MLS Awards: Greg Vanney edges strong field as top coach

That the job of MLS head has become more complex and time-intensive is without question. Once the mentor of a single roster, now he oversees an operation with between 28 and 30 first-team players, a reserve team or an affiliate in the USL, sports science and performance analysis departments, and academy programs for boys and girls.

Once the season is done, he joins his assistants and overseas scouts to find players and starts planning for a preseason that starts in mid-January. He is as much CEO as coach.

Sporting Kansas City assistant coach Kerry Zavagnin says the offseason consists of about two weeks -- “from a few days before Christmas to Jan. 2” --  and while teams have much bigger staffs than they did even a decade ago, there’s also a lot more to do.

Greg Vanney (Toronto FC) and Oscar Pareja (FC Dallas) once were in charge of their team’s academies. New York City FC (Patrick Vieira) and Atlanta United (Gerardo ‘Tata’ Martino) hired big names in the global game, while the Galaxy (Sigi Schmid) brought back one of the most successful coaches in U.S. soccer history. The tried and true method of promoting an assistant coach has brought men like Brian Schmetzer (Seattle) and Jim Curtin (Philadephia) to the top job.

Selecting a Coach of the Year requires balancing results with circumstances. A head coach who has turned a struggling team around, as per Vejlko Paunovic (Chicago), and/or done wonders with a smaller budget draws praise, as in the cases of Mike Petke (Real Salt Lake), Carl Robinson (Vancouver), Caleb Porter (Portland), and Gregg Berhalter (Columbus).

The teams with big stars and big budgets are expected to excel and thus maybe the accomplishments of Vanney, Vieira, Schmetzer, and Jesse Marsch (Red Bulls) don’t get the credit they deserve. Big budgets also bring big expectations. And as the Galaxy confirmed this year, a team can spend and still stink up the joint.

A head coach who has a consistent track record of success might not earn a lot of votes but that’s not to discount the work of Peter Vermes at SKC, who also handles the job of technical director. With another Open Cup on his resume this year along with one of the best defensive teams in league history he's added another chapter to a very accomplished story.

For 2017, the call is a tough one, but in Toronto, Vanney made a very good team even better with a few key changes and set it on course to break the league record for points and wins, which it can do Sunday.

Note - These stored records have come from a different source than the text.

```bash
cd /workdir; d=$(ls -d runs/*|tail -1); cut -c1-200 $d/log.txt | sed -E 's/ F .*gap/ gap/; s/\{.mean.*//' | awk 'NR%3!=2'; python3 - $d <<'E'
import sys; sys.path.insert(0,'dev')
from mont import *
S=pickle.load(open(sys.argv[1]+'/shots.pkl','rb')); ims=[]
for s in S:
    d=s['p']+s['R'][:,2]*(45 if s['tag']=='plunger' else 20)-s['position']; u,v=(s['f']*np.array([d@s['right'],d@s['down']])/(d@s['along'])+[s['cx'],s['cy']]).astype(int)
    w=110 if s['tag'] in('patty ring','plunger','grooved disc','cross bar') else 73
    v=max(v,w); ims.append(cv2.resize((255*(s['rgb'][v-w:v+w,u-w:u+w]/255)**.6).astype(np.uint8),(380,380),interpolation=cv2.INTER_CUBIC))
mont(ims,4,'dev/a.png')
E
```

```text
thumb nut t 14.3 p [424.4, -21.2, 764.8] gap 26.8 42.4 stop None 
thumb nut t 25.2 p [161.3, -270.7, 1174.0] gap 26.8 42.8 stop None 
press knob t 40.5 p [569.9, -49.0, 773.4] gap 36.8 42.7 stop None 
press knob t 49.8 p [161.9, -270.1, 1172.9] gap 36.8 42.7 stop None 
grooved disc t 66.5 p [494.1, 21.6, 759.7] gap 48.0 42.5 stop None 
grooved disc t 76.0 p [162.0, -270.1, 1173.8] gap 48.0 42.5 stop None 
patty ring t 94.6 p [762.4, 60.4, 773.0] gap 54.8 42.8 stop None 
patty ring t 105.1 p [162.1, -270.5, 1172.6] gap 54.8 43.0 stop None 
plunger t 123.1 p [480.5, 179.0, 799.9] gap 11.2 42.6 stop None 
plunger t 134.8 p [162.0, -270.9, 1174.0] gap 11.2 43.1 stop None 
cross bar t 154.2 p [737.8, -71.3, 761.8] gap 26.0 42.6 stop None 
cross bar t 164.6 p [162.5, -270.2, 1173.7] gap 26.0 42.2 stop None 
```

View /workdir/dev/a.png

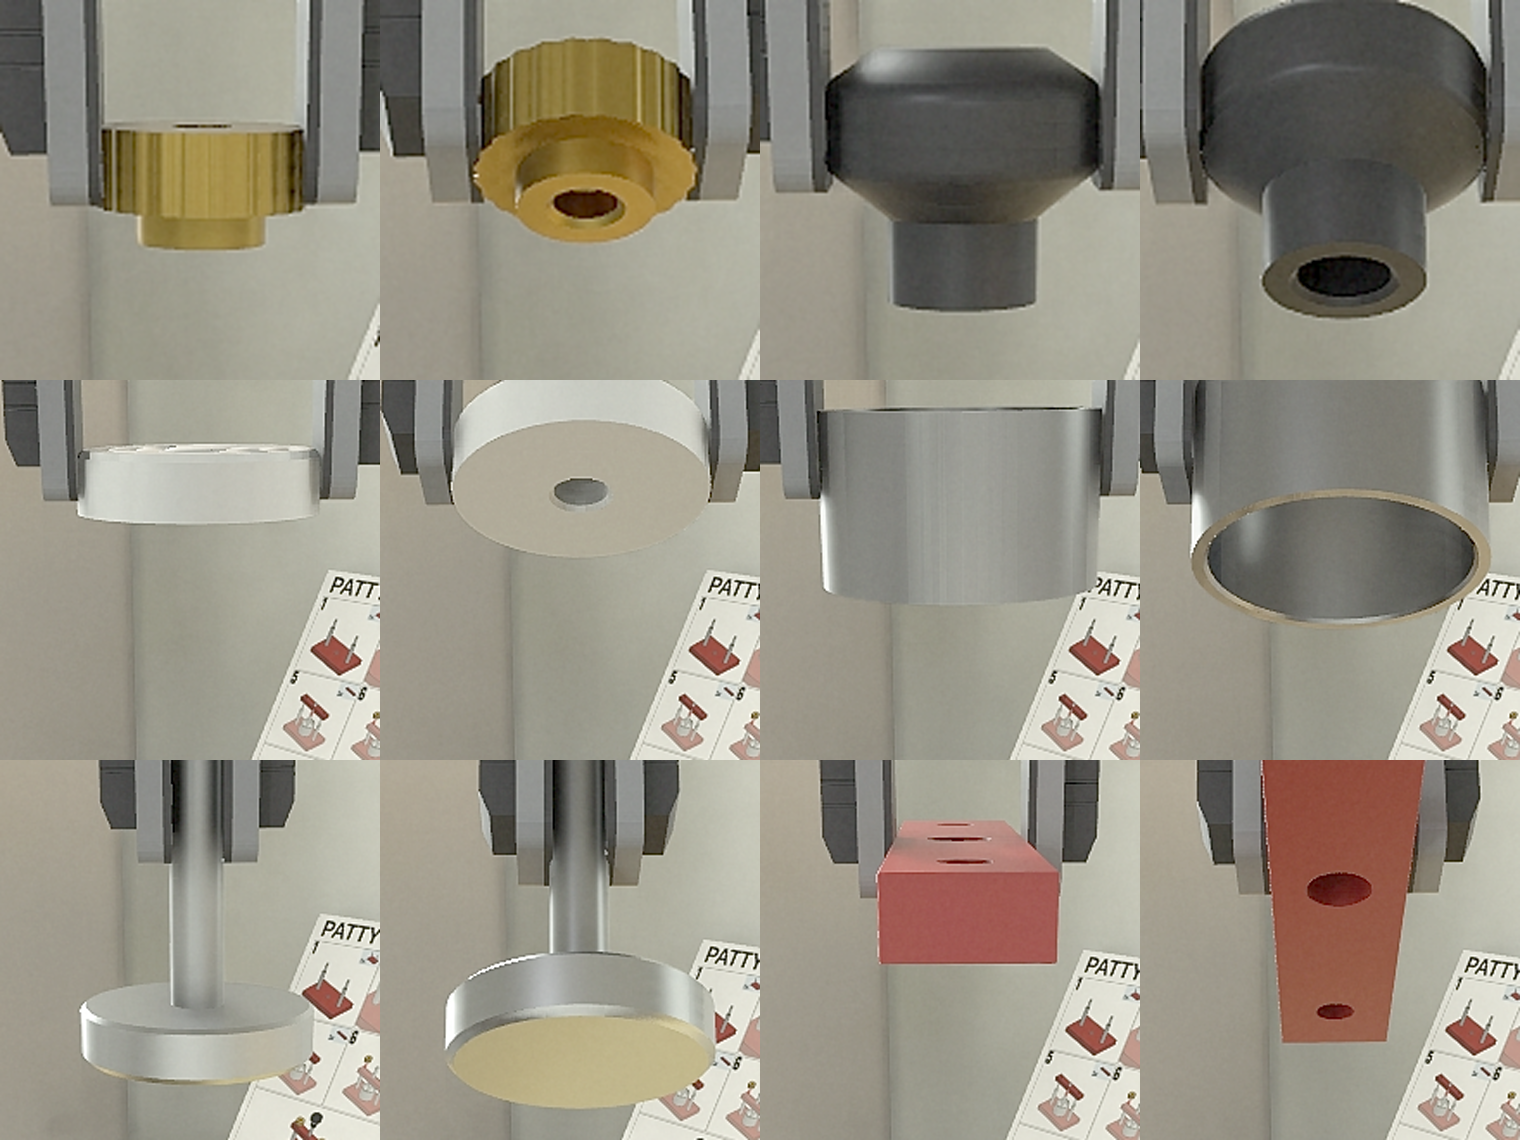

And this season, more so in the last two years, it has proven it can win even if a star like Sebastian Giovinco or Jozy Altidore is unavailable. He has rotated academy products into the first team and meted out playing time to devastating effect.

If the expansion season of Atlanta United hadn’t been so consistently exhilarating, the second choice would be Paunovic or Petke. But to the high-scoring machine that rolled up record numbers of multi-goal games Martino and his staff have bolstered the defense with keeper Brad Guzan and a few tactical tweaks that have transformed AUFC from expansion bombshell to MLS Cup contender. Martino has also lured some incredible, young South American talent, which can only bolster the league's image in that part of the world.
Winner: Greg Vanney (Toronto FC). Runner-up: Gerardo ‘Tata’ Martino (Atlanta United).